What the calculus delivered

Three derivative tools answered three clinical questions. The first derivative test located the peak — when the drug is most concentrated (≈ 2 h) and how high it climbs (≈ 33 mg/L), the inputs to a safety judgment. The second derivative located the inflection (≈ 4 h), distinguishing the rapid-decline phase from the long terminal tail. And L'Hôpital's rule showed that the model degrades smoothly when absorption and elimination rates coincide, rescuing a formula that naively appears to divide by zero.
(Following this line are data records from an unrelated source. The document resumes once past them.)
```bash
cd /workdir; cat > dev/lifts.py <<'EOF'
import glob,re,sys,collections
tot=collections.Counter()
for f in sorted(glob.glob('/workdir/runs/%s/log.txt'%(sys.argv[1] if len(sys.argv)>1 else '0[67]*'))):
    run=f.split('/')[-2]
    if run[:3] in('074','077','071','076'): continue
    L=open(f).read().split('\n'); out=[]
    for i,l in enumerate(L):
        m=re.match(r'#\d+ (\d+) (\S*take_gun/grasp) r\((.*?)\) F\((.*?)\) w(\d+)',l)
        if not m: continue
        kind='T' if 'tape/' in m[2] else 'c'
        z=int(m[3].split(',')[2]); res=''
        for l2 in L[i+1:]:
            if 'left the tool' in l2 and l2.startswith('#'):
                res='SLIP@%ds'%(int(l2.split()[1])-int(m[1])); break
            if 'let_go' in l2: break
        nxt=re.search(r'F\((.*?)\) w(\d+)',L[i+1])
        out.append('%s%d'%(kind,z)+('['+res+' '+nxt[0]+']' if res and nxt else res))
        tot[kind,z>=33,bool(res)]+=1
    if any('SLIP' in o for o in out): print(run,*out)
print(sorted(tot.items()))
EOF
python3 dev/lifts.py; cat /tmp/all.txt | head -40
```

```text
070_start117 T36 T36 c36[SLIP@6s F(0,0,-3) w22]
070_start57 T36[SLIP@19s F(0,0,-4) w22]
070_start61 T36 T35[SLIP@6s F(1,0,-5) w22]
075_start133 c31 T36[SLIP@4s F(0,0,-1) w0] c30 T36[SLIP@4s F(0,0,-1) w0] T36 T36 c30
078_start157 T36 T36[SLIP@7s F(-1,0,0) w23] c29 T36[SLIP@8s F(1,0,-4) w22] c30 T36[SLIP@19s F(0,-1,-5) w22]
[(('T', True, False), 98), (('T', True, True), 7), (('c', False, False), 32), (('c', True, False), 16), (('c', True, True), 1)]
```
None of this required a single experimental measurement beyond the four rate constants — the shape of the entire concentration curve was readable from $C'$ and $C''$ alone, the central promise of this chapter.

Discussion Questions

The minimum effective concentration is 10 mg/L. Using the falling branch of $C(t) = 62.5(e^{-0.2t} - e^{-1.0t})$, estimate when a second dose is needed (when does $C$ drop back to 10?). Why is the rising branch irrelevant to this question?
If a pediatric patient has a smaller volume of distribution $V = 5$ L (half the adult value), how does $C_{\max}$ change, and does $t_{\max}$ change? Explain using the structure of the formula.
The inflection point fell at exactly $2\,t_{\max}$ because $k_a = 5k_e$. For a drug with $k_a = 4k_e$, would the inflection still be at $2t_{\max}$? Set up (but do not fully solve) the equation that decides this.
A colleague applies L'Hôpital's rule to $\lim_{t\to\infty} C(t)/e^{-0.2t}$ to study the tail. Is this an indeterminate form? Check before differentiating (recall the §9.8.3 pitfall).

Annotated Reading

Stewart, Calculus: Early Transcendentals (9th ed.), §4.3 and §4.4. The increasing/decreasing test, concavity, and the derivative tests applied to applied functions — the direct analog of the analysis above.
OpenStax Calculus Vol. 1, §4.5 ("Derivatives and the Shape of a Graph"). Free, with worked extrema-and-concavity examples in an applied style.
Rowland & Tozer, Clinical Pharmacokinetics and Pharmacodynamics (4th ed.). The Bateman function and $t_{\max}$/$C_{\max}$ derivations in their native clinical setting — the same calculus, written for pharmacologists.